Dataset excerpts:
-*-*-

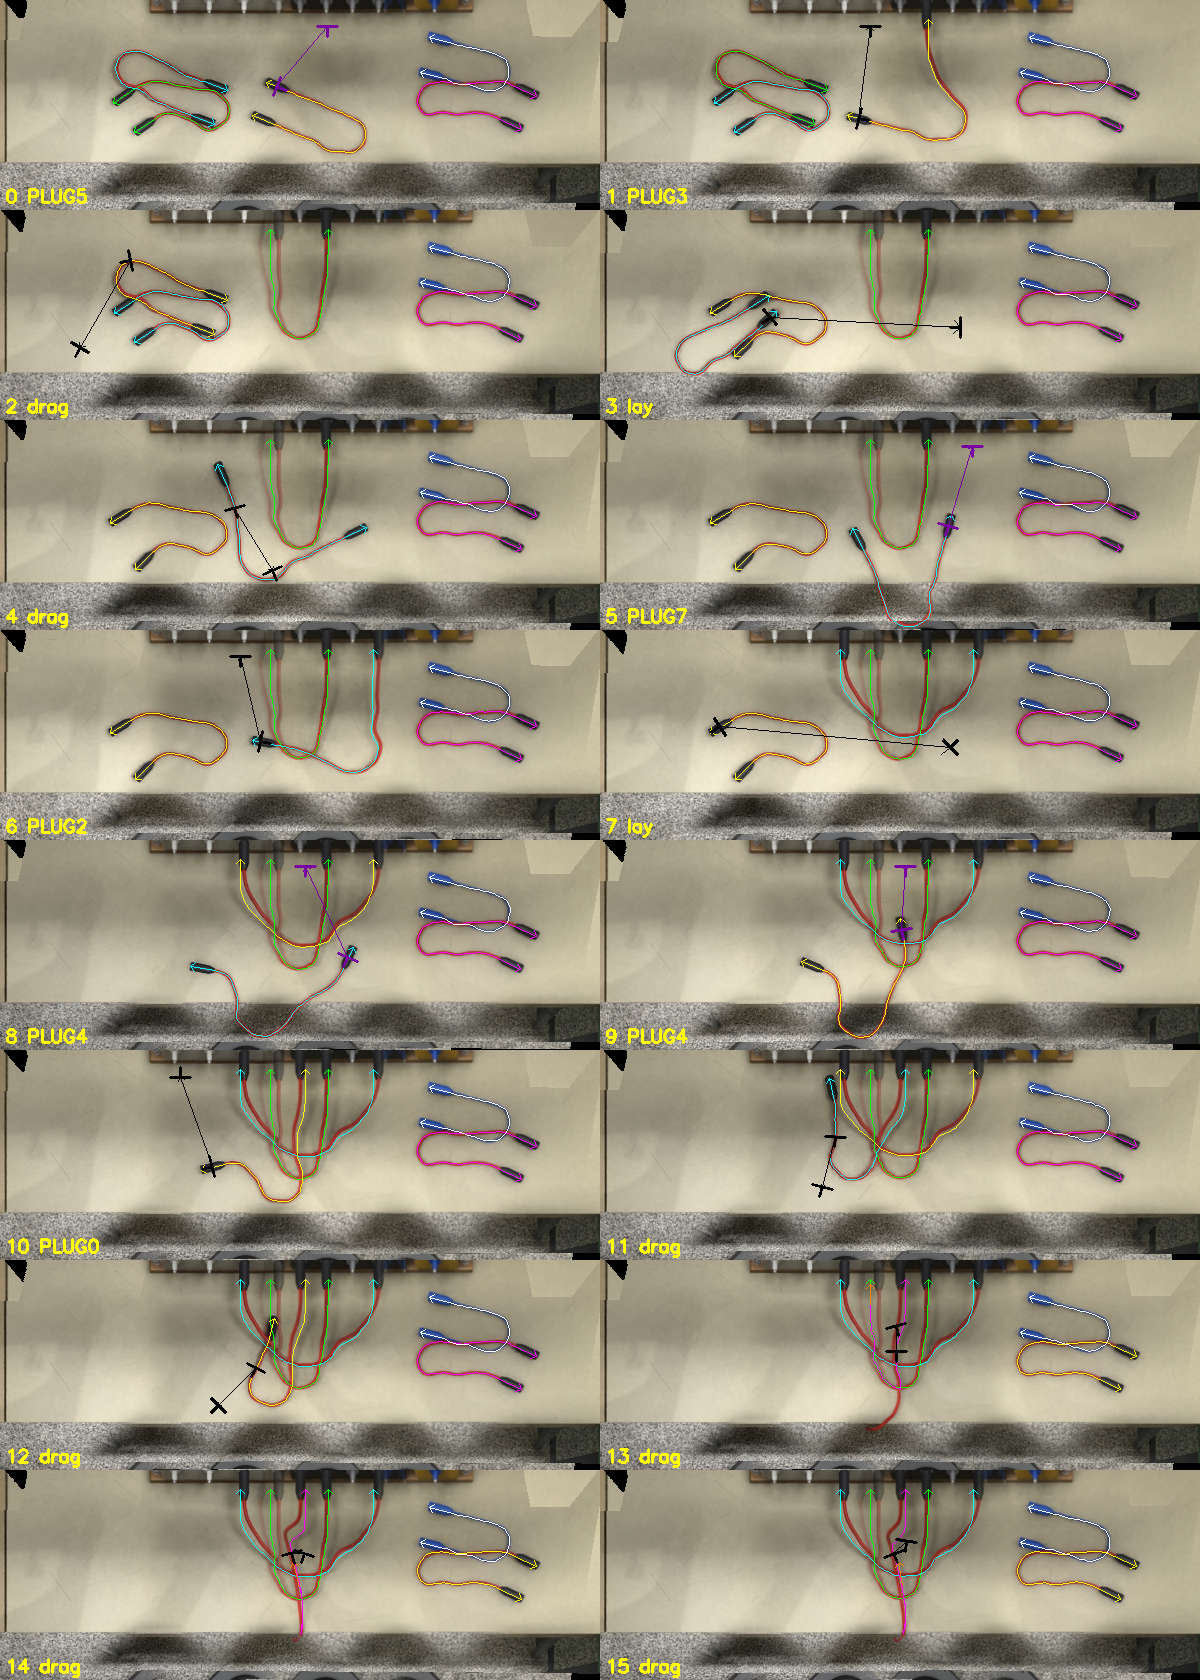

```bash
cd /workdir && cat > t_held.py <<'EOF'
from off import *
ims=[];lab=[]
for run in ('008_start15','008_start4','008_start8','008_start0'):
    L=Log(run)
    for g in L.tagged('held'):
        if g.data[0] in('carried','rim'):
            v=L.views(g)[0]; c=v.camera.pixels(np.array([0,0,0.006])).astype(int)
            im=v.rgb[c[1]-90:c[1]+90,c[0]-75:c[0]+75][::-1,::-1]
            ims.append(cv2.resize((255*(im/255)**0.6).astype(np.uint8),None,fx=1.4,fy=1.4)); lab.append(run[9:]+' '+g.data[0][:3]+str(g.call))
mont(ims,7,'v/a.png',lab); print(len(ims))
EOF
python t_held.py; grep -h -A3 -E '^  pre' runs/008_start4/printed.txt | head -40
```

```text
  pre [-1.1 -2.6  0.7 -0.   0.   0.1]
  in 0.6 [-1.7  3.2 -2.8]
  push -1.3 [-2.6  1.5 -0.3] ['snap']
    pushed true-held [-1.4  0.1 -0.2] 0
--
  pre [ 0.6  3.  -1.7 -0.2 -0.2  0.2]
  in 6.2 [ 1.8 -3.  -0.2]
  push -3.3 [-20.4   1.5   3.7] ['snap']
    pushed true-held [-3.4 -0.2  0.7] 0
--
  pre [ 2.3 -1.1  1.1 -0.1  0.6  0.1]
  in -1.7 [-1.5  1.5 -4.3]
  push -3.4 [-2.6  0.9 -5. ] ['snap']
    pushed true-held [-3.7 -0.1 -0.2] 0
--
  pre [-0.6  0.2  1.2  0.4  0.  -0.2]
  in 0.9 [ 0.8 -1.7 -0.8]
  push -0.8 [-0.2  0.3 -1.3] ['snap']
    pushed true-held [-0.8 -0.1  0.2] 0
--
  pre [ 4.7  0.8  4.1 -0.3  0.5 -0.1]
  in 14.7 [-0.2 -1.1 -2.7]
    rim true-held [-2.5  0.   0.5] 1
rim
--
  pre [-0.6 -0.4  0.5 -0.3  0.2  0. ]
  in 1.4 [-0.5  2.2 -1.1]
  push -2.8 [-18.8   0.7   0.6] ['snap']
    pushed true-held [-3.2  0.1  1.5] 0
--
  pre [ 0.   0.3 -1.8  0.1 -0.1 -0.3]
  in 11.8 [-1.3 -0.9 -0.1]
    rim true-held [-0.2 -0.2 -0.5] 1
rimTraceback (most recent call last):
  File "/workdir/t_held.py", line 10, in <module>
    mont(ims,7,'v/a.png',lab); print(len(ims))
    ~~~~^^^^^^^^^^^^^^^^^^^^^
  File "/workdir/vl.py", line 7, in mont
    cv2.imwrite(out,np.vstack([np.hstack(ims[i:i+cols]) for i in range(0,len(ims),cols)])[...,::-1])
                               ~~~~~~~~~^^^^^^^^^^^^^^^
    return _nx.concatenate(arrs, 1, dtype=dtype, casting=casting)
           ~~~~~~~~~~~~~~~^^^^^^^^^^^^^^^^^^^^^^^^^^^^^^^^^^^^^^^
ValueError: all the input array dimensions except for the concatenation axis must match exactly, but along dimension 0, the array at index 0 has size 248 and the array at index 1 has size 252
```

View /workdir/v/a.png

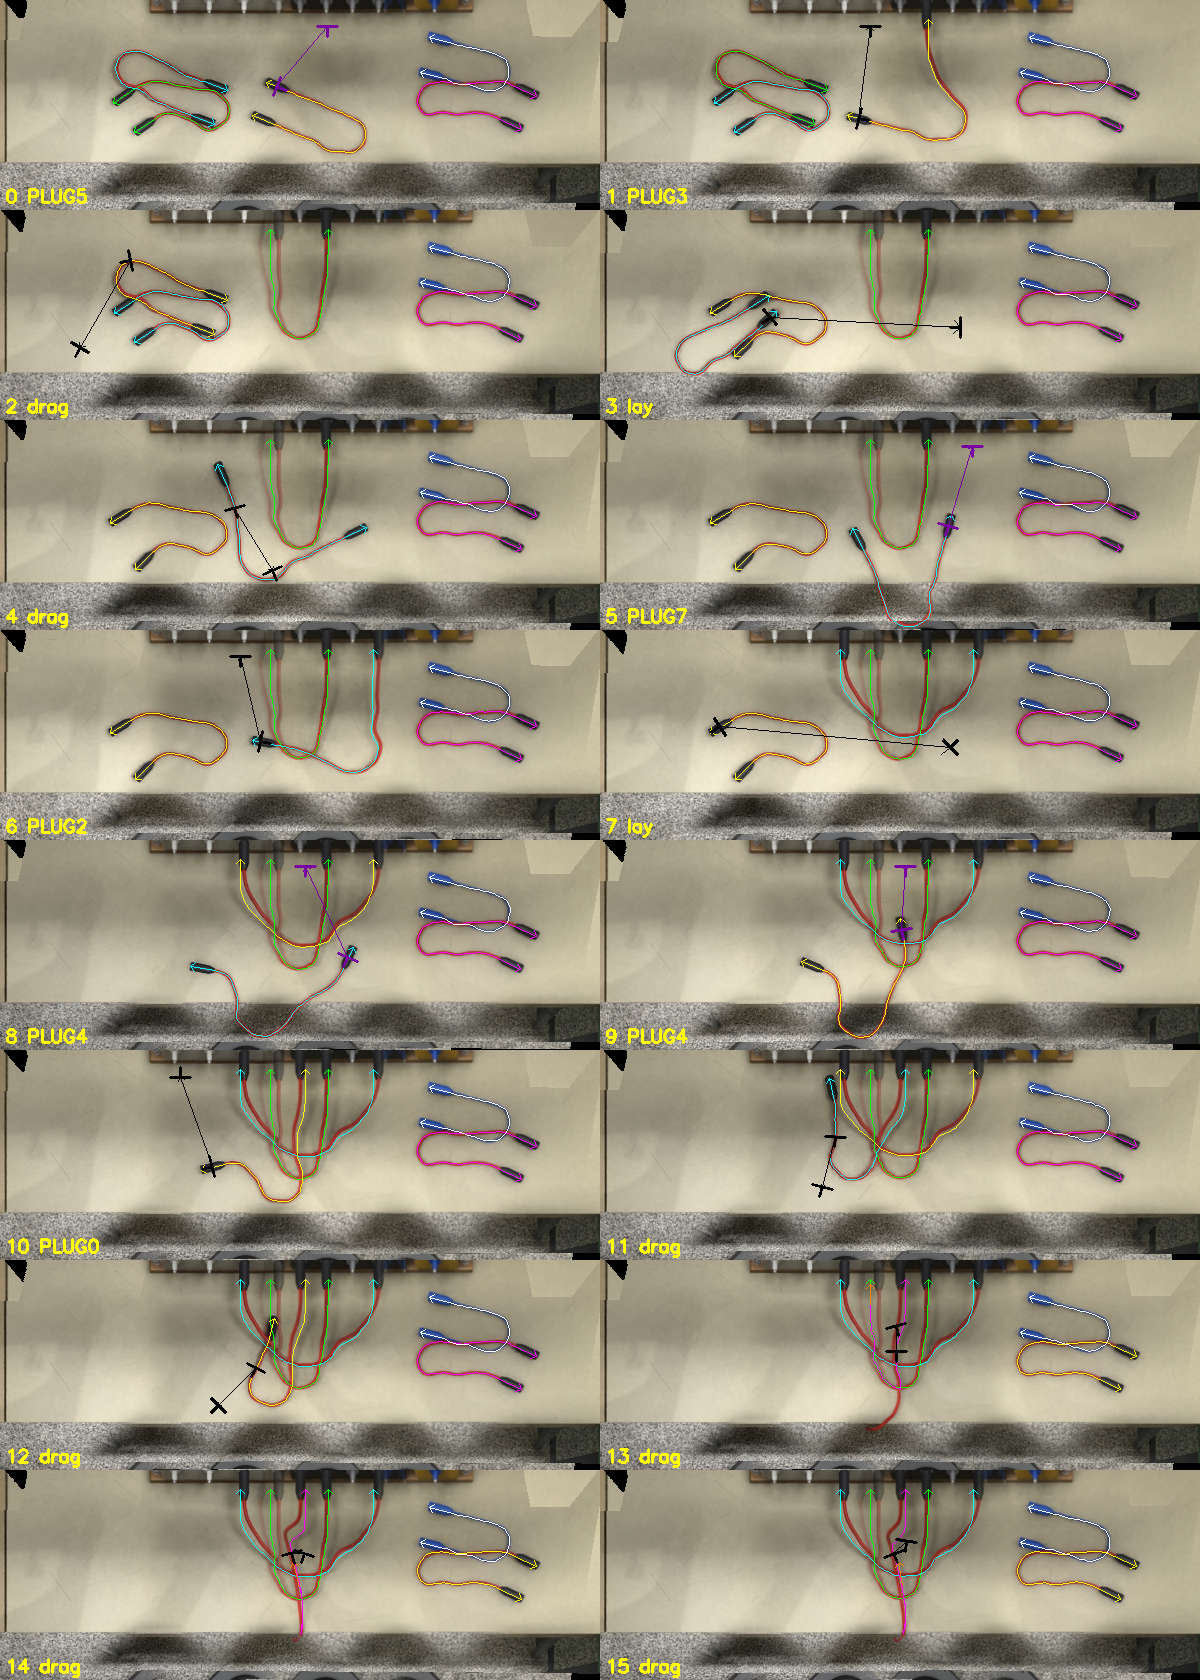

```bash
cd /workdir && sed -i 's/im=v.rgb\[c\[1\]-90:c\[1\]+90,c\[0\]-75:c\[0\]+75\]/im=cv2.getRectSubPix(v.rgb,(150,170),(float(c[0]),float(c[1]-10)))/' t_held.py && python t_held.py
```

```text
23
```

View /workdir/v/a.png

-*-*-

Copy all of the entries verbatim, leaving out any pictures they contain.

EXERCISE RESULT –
```bash
cd /workdir && cat > t_held.py <<'EOF'
from off import *
ims=[];lab=[]
for run in ('008_start15','008_start4','008_start8','008_start0'):
    L=Log(run)
    for g in L.tagged('held'):
        if g.data[0] in('carried','rim'):
            v=L.views(g)[0]; c=v.camera.pixels(np.array([0,0,0.006])).astype(int)
            im=v.rgb[c[1]-90:c[1]+90,c[0]-75:c[0]+75][::-1,::-1]
            ims.append(cv2.resize((255*(im/255)**0.6).astype(np.uint8),None,fx=1.4,fy=1.4)); lab.append(run[9:]+' '+g.data[0][:3]+str(g.call))
mont(ims,7,'v/a.png',lab); print(len(ims))
EOF
python t_held.py; grep -h -A3 -E '^  pre' runs/008_start4/printed.txt | head -40
```

```text
  pre [-1.1 -2.6  0.7 -0.   0.   0.1]
  in 0.6 [-1.7  3.2 -2.8]
  push -1.3 [-2.6  1.5 -0.3] ['snap']
    pushed true-held [-1.4  0.1 -0.2] 0
--
  pre [ 0.6  3.  -1.7 -0.2 -0.2  0.2]
  in 6.2 [ 1.8 -3.  -0.2]
  push -3.3 [-20.4   1.5   3.7] ['snap']
    pushed true-held [-3.4 -0.2  0.7] 0
--
  pre [ 2.3 -1.1  1.1 -0.1  0.6  0.1]
  in -1.7 [-1.5  1.5 -4.3]
  push -3.4 [-2.6  0.9 -5. ] ['snap']
    pushed true-held [-3.7 -0.1 -0.2] 0
--
  pre [-0.6  0.2  1.2  0.4  0.  -0.2]
  in 0.9 [ 0.8 -1.7 -0.8]
  push -0.8 [-0.2  0.3 -1.3] ['snap']
    pushed true-held [-0.8 -0.1  0.2] 0
--
  pre [ 4.7  0.8  4.1 -0.3  0.5 -0.1]
  in 14.7 [-0.2 -1.1 -2.7]
    rim true-held [-2.5  0.   0.5] 1
rim
--
  pre [-0.6 -0.4  0.5 -0.3  0.2  0. ]
  in 1.4 [-0.5  2.2 -1.1]
  push -2.8 [-18.8   0.7   0.6] ['snap']
    pushed true-held [-3.2  0.1  1.5] 0
--
  pre [ 0.   0.3 -1.8  0.1 -0.1 -0.3]
  in 11.8 [-1.3 -0.9 -0.1]
    rim true-held [-0.2 -0.2 -0.5] 1
rimTraceback (most recent call last):
  File "/workdir/t_held.py", line 10, in <module>
    mont(ims,7,'v/a.png',lab); print(len(ims))
    ~~~~^^^^^^^^^^^^^^^^^^^^^
  File "/workdir/vl.py", line 7, in mont
    cv2.imwrite(out,np.vstack([np.hstack(ims[i:i+cols]) for i in range(0,len(ims),cols)])[...,::-1])
                               ~~~~~~~~~^^^^^^^^^^^^^^^
    return _nx.concatenate(arrs, 1, dtype=dtype, casting=casting)
           ~~~~~~~~~~~~~~~^^^^^^^^^^^^^^^^^^^^^^^^^^^^^^^^^^^^^^^
ValueError: all the input array dimensions except for the concatenation axis must match exactly, but along dimension 0, the array at index 0 has size 248 and the array at index 1 has size 252
```

View /workdir/v/a.png


```bash
cd /workdir && sed -i 's/im=v.rgb\[c\[1\]-90:c\[1\]+90,c\[0\]-75:c\[0\]+75\]/im=cv2.getRectSubPix(v.rgb,(150,170),(float(c[0]),float(c[1]-10)))/' t_held.py && python t_held.py
```

```text
23
```

View /workdir/v/a.png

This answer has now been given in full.